Brightseed Aims to Move into Functional Food Ingredients With New Capital infusion
What is the health potential of plants?
Bioscience company Brightseed has spent years trying to answer this question by cataloging the bioactive compounds in plants proven to improve human health. Now, the company is ready to monetize its research by investing in a new ingredient manufacturing plant and bringing products to market later this year. In early May, the company announced a Series B round led by Temasek Holdings that netted $68 million and put Brightseed’s total valuation at $120 million, capital enough to make the jump into commercialization.
There has always been a two-fold goal for the San Francisco-based, bioscience data company. One was to use its proprietary artificial intelligence platform to catalog the phytochemical compounds in plants and analyze their bioactive potential. The second was to become a producer of functional, health food ingredients. While the company has focused on the former to-date, it’s now ready to move into its next stage of growth.
To support this step the five year-old company will be manufacturing their own ingredients in a new commercialization center in Raleigh, North Carolina and is hoping to monetize its research into marketable products.
“Up until now, Brightseed has been known as a data and discovery company,” Co-founder and Chief Operating Officer Sofia Elizondo said in an email response to NOSH. “We are now translating our discovery work into tangible products for the industry and debuting the first of our pipeline of bioactive ingredients for food and natural products to access.”
From Research Company to Ingredient Maker
Although there have not been any formal partnerships announced yet, the company sees bringing ingredients to market as the critical next step in its goal to improving human health outcomes.
Set to formally open in August, the 12,500 sq feet Raleigh-commercialization center will become the Brightseed’s business hub, supporting ingredient sales, manufacturing and quality assurance as well as medical and regulatory affairs. The company will maintain its research facility in South San Francisco, but is using its East Coast expansion to double its employee base by the end of the year.
The ultimate goal is to become an ingredient maker, backed by scientifically-researched innovation of phytonutrients. Brightseed uses its artificial intelligence platform Forager, created by co-founder Lee Chae, to catalog the transformative health potential of bioactive compounds in plants. The company claims it can process over 120 plants a month and has profiled over 2 million plant compounds as it builds a data library of phytonutrients.

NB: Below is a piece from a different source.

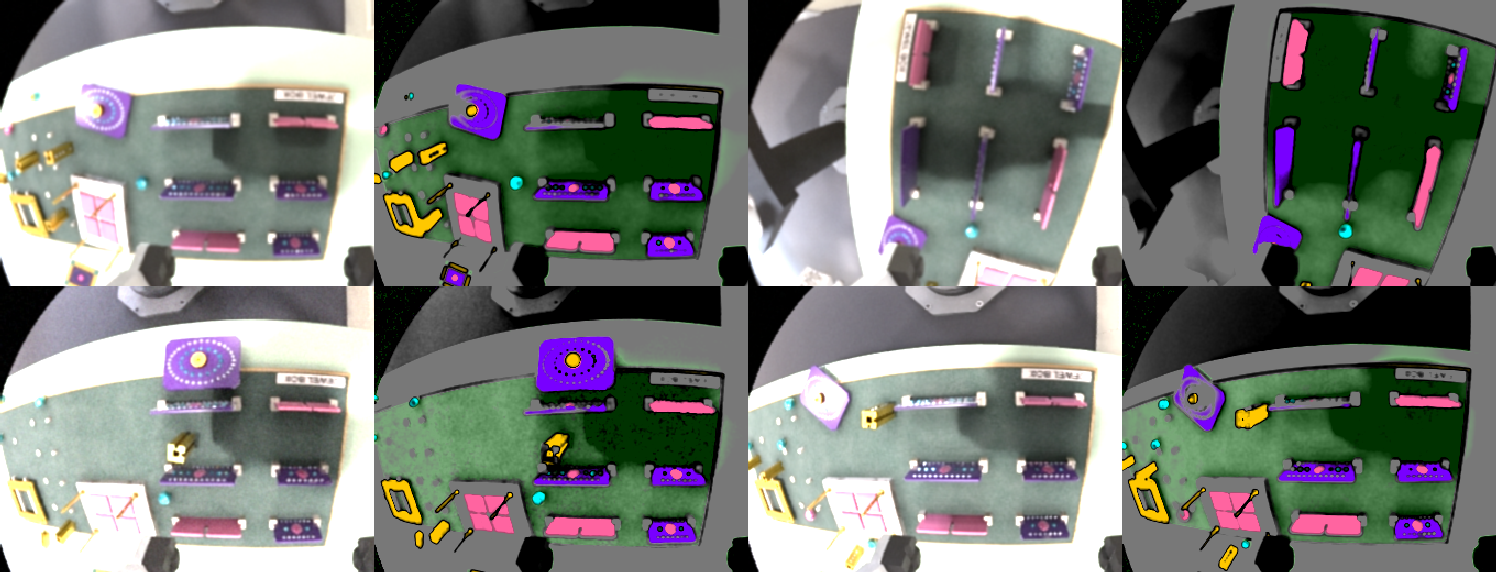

The production facility will be 100% operated by Brightseed and is an opportunity for the company to put their synergistic approach to food and science into marketable products.
In a post-COVID world, consumers are looking more at food as medicine and trying to manage their health through daily routines, diet and lifestyle changes, Elizondo said. “Food and beverage brands, and CPGs are challenged to differentiate in this new era of heightened health awareness. Motivated, health-conscious consumers are turning to the food industry for solutions and finding limited solutions that meet their health needs.”
Unlocking the Health Benefits of Plant Nutrients
Brightseed is poised to release a bioactive ingredient that comes from hemp hulls (the outer shell of the seed) that are rich in N-trans-caffeoyltyramine (NCT) and N-trans-feruloyltyramine (NFT) – one of the bioscience company’s earliest discoveries. In two pre-clinical trials, the phytonutrients have shown health benefits by clearing fat from the liver in mice. The company hopes its product could help treat obesity and the management of non-alcoholic fatty liver disease.
Later this year, a hemp hull ingredient will be marketed as a whole food ingredient that benefits gut health. The company anticipates it will receive FDA GRAS (“Generally Regarded As Safe) certification as a food additive that maintains all the macronutrients and micronutrients from the original plant source. Additionally, the bioactive-rich hemp fiber is processed from upcycled from the agricultural waste stream and thus requires no additional farming to produce, Elizondo explained.
“The irony is that industry has been tossing the seed shells, or the outer wrapper of hemp hearts, without realizing they are a potential goldmine for human health. Armed with new insight, we can make better use of this sustainable resource,” she said in a company press release.
Over the years, Brightseed has partnered with CPG companies in discovery projects to pinpoint how plant bioactives in food directly benefit human health.
So far, Brightseed has partnered with Danone to unlock the health potential in soy, almonds and oats. Brightseed went on to work with Ocean Spray and helped discover 6,000 phytochemicals in cranberries. Early in January, Brightseed announced it had partnered with Olam Food Ingredients to help unlock the health benefits in black pepper and garlic.
In November 2021, the company received a $200,000 grant from the Bill & Melinda Gates Foundation to generate insights into improving maternal health and birth outcomes in balanced energy protein (BEP) food supplements that are recommended to pregnant women. The Forager computational platform hopes to illuminate the bioactives that contribute to better maternal and child outcomes.
Brightseed is following in the footsteps of other companies that are moving from innovation to ingredient production. Perfect Day was an innovator in animal-free dairy made using fermentation technology and has partnered with a number of companies to market animal-free ice cream, whey protein powders and other dairy products.
“Brightseed exists to re-activate the health that belongs in our food system, and we work in partnership with companies who are eager to define that,” Elizondo said.